FDA panel favors approval with conditions of Medtronic's Revo MRI SureScan pacing system

Mar 20 2010

Medtronic, Inc. (NYSE:MDT) today announced that the U.S. Food and Drug Administration (FDA) Circulatory System Devices Panel of the Medical Devices Advisory Committee has voted unanimously in favor of approval with conditions of the Revo MRI™ SureScan™ pacing system designed as MR Conditional, or safe for use in Magnetic Resonance Imaging (MRI) systems under specified conditions. MRI procedures are not recommended in the United States for patients who currently have implanted pacemakers; if approved, Revo MRI has the potential to be the first FDA-approved pacing system designed for use in the MRI setting.

“The result of today’s panel brings Medtronic one step closer to helping address an important unmet patient need. We look forward to working with the FDA during the regulatory process so that we may provide certain pacemaker patients with access to MRI scans.”

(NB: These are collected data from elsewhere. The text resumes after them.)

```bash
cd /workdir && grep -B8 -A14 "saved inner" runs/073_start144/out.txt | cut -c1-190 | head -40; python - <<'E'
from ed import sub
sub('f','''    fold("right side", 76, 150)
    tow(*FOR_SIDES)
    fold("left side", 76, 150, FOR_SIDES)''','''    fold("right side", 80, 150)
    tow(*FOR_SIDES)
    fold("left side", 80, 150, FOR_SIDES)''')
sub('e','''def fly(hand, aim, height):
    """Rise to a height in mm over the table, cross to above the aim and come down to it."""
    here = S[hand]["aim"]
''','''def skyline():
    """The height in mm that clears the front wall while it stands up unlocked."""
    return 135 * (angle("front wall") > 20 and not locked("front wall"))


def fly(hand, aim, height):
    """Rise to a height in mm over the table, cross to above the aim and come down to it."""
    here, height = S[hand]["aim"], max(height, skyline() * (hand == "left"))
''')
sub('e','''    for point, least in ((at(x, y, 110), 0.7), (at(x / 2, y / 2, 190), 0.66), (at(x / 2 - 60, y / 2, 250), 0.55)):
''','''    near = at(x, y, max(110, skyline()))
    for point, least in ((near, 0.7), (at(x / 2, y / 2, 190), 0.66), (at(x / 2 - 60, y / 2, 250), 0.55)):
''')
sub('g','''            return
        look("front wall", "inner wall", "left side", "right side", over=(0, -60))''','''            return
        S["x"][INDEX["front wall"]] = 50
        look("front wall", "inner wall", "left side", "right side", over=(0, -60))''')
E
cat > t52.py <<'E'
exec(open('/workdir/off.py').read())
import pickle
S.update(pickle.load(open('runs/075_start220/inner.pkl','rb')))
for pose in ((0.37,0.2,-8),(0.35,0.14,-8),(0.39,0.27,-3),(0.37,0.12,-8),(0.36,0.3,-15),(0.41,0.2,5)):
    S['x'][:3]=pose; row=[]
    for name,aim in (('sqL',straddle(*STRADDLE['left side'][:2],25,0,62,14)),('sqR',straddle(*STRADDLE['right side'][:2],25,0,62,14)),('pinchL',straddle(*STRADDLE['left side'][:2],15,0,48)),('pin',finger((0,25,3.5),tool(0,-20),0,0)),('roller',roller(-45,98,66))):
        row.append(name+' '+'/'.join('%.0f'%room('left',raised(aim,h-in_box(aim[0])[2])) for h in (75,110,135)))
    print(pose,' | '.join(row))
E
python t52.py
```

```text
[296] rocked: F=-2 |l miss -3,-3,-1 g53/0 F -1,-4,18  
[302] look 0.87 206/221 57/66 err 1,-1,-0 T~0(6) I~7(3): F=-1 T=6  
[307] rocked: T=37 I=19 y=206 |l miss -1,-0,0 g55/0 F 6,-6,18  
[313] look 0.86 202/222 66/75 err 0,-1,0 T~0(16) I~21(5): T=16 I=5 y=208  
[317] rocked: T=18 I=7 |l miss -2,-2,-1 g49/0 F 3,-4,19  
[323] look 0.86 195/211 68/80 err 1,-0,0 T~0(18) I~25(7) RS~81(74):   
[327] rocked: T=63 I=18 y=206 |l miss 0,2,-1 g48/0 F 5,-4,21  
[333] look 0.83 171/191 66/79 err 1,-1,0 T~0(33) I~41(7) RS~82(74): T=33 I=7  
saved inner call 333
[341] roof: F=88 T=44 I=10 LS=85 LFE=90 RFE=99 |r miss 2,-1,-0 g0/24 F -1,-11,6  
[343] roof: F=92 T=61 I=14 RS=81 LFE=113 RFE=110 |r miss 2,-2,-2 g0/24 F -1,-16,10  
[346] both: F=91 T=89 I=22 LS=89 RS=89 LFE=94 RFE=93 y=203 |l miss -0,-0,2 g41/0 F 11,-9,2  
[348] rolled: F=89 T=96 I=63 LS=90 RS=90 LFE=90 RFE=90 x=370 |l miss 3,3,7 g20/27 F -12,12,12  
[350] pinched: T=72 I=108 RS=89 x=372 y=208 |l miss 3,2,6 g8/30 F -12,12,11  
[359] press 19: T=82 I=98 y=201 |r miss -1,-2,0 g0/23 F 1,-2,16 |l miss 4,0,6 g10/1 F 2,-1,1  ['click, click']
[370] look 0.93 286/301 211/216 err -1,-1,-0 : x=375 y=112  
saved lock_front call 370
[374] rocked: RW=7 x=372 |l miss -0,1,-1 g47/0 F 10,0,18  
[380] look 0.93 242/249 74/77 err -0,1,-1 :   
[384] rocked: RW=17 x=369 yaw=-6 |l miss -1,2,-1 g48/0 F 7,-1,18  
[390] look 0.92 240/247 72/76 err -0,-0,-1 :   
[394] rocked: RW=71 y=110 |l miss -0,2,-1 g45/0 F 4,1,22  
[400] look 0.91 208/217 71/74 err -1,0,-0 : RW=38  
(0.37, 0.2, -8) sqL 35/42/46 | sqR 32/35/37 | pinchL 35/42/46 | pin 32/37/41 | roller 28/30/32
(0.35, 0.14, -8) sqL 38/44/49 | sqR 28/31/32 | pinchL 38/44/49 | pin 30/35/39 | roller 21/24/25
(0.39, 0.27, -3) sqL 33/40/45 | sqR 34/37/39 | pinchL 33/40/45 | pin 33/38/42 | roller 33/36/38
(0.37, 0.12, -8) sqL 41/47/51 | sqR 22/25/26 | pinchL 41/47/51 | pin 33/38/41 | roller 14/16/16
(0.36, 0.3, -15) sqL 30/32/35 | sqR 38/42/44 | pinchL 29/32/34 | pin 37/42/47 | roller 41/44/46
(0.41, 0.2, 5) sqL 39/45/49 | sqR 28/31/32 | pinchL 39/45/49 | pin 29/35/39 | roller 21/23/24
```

The FDA’s Circulatory System Devices Panel, which met today, recommended Revo MRI for approval with conditions related to the planned post-market study, health care professional training, and labeling to reflect MRI scans are to be conducted with the full Revo MRI SureScan Pacing System. The FDA will consider the panel’s recommendation in its review of Revo MRI; however, it is not bound by its Advisory Committee’s recommendations.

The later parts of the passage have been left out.